Tarantino's new film does a disservice to the oppressed.

Django Unchained (18)
Dir: Quentin Tarantino

Quentin Tarantino’s last film, the wartime wish-fulfilment fantasy Inglourious Basterds, ended with the hero examining the swastika he had carved into a Nazi colonel’s forehead and declaring, “I think this might just be my masterpiece.” It’s too soon to know whether that will prove true of Inglourious Basterds (Tarantino’s soulful Jackie Brown still has the edge for me) but the case looks stronger in the light of his latest picture. Django Unchained feeds the subject of African-American slavery through the same parallel-universe hypothesis processor that the previous movie used on the Second World War.

Where the earlier film followed a band of Jewish-American Nazi-scalpers, the heroes of Django Unchained – the white German bounty hunter Dr Schultz (Christoph Waltz) and his sidekick, former slave Django (Jamie Foxx) – shoot their way through plantation owners and racists in the American South in the late 1850s. Those killed with a dainty silver pistol die from a tiny chest wound that despatches a trickle of blood. Anyone dying in a shoot-out can expect their heads and torsos to explode in tomatoey splashes. The aftermath of the Tomatina festival would resemble a minor Rioja stain by comparison.

Tarantino has made no secret of his adoration for scuzzy B-movies with Kill Bill or Death Proof. Django Unchained is a different bucket of gore altogether, marrying this lowbrow art form with a subject matter that appears to merit a less sensationalist sensibility. But the problem isn’t the tension between the sober subject and the titillating style, with its authentically amateurish crash-zooms (when the lens lurches inelegantly towards its subject).

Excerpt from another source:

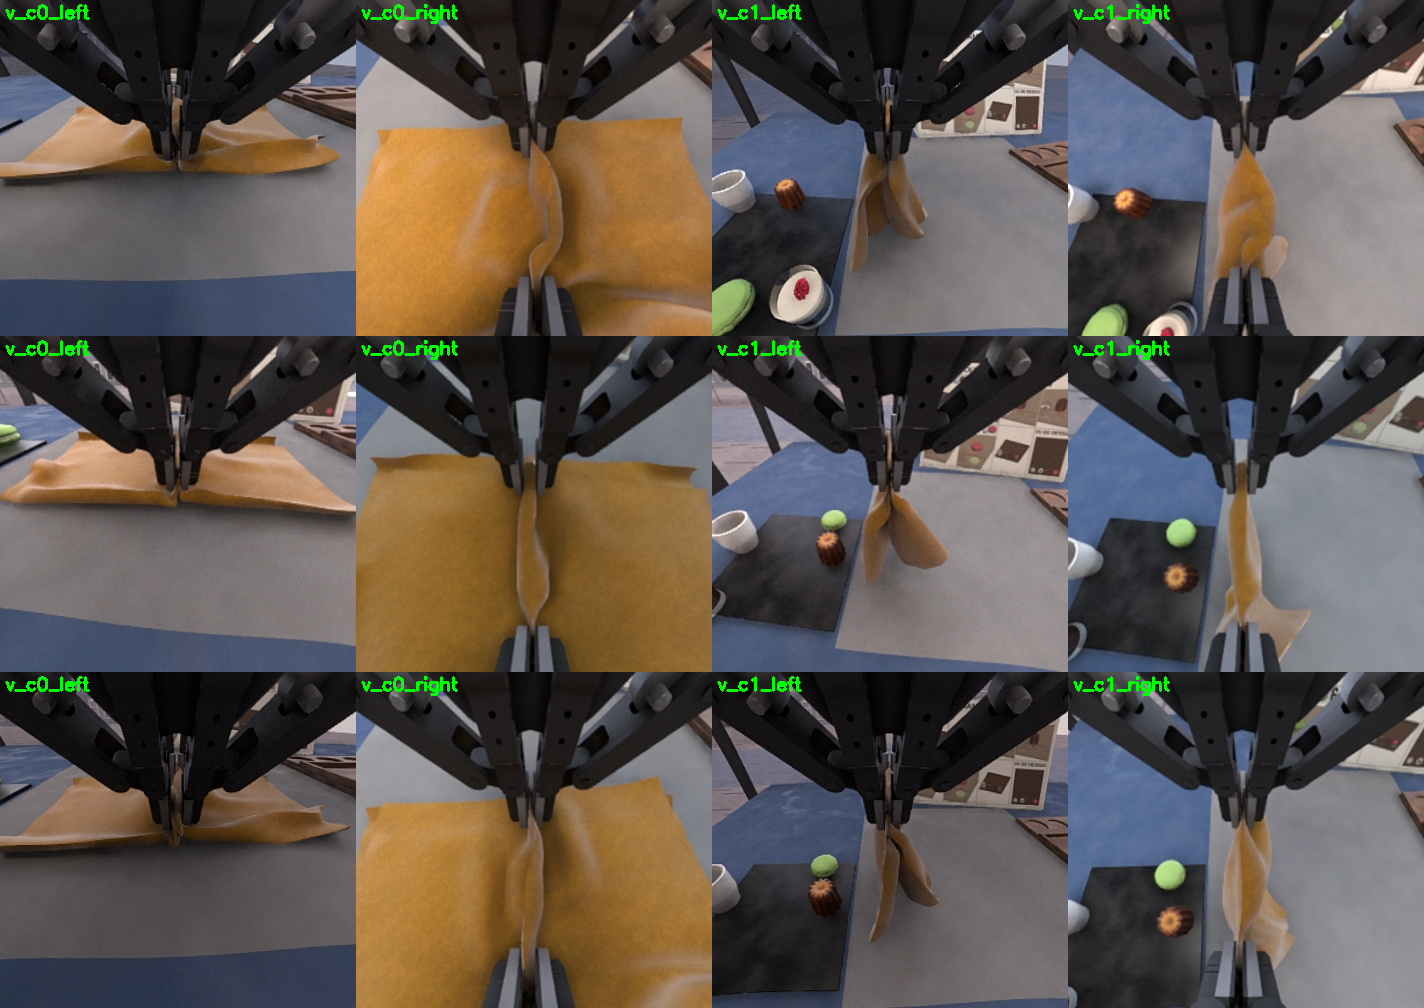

After all, Fassbinder already travelled the same route in reverse: his 1971 western, Whity, applied a classical shooting style to a lurid melodrama about the exploitation of a black servant. Tarantino’s downfall is his compulsive over-scaling. For a B-movie nut, he has often failed to grasp that the B should stand not only for “bloody” and “brazen” but also “brevity.” In Django Unchained, he stretches pulp material to indulgent length (nearly three hours) without a corresponding upgrade in depth or characterisation.

Script and dialogue have been Tarantino’s strong suits but there are few scenes that don’t outstay their natural life. A skit featuring racists complaining about the eyeholes in their prototype-Klan masks will amuse only those who haven’t seen the bathos of evil explored more cleverly by David Mitchell and Robert Webb (as Nazis realising they may be the “baddies”) or Eddie Izzard (who imagined Darth Vader in the Death Star canteen ordering penne al arabiatta).

As the garrulous Schultz, Christoph Waltz essentially plays a benevolent version of his wily-tongued Nazi from Inglourious Basterds. Schultz has a respect for procedural correctness as well as violence: when he reaches into his jacket, you never know if he will produce a gun or a warrant. He smacks his lips over language, yet doesn’t seem to know that people are “hanged” rather than “hung”, or that the expression “no worries” hasn’t been coined yet. Jamie Foxx has less to work with as Django, even once he begins searching for his enslaved wife, Broomhilda (Kerry Washington). He gets jazzy comic notes to play, savouring his freedom by wearing a dandyish royal-blue suit as he rides through a cotton plantation, but the film grinds him down: he’s a righteous bore. Tarantino has said he wrote the character to give black American males an empowering Western hero. It’s an honourable intention, though it’s also an obscure kind of slight to have made him so glumly virtuous.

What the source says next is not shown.